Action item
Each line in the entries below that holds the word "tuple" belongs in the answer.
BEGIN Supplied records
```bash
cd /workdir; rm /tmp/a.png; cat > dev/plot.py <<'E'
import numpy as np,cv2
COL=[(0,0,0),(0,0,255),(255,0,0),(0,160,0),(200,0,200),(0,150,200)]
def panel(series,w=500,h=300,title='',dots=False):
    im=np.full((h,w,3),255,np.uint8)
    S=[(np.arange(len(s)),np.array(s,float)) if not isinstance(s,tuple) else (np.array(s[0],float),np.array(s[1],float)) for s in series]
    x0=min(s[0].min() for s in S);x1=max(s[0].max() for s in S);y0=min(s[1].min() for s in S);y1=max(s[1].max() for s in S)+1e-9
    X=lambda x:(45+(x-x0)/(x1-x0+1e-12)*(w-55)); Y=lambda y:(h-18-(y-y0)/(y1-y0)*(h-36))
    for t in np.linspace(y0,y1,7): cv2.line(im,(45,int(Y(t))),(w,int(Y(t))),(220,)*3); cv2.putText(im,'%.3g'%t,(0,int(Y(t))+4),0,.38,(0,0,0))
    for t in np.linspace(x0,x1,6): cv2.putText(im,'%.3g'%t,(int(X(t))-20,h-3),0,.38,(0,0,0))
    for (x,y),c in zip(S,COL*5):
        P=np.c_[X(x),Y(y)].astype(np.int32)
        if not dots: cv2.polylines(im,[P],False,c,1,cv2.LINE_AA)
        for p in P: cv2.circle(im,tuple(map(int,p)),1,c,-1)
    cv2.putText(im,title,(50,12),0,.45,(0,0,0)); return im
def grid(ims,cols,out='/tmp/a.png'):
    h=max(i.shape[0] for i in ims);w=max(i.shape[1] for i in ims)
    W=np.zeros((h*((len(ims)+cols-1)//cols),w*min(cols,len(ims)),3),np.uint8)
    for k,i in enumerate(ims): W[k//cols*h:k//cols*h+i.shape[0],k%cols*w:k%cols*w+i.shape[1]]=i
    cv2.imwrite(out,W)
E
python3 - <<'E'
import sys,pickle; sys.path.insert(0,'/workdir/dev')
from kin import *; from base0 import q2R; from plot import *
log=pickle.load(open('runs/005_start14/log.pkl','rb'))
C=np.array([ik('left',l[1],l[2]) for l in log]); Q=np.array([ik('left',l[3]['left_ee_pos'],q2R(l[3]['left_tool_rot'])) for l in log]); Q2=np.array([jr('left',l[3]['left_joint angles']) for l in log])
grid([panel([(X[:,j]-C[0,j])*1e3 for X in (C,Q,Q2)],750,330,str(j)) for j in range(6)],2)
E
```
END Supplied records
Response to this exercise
    S=[(np.arange(len(s)),np.array(s,float)) if not isinstance(s,tuple) else (np.array(s[0],float),np.array(s[1],float)) for s in series]
        for p in P: cv2.circle(im,tuple(map(int,p)),1,c,-1)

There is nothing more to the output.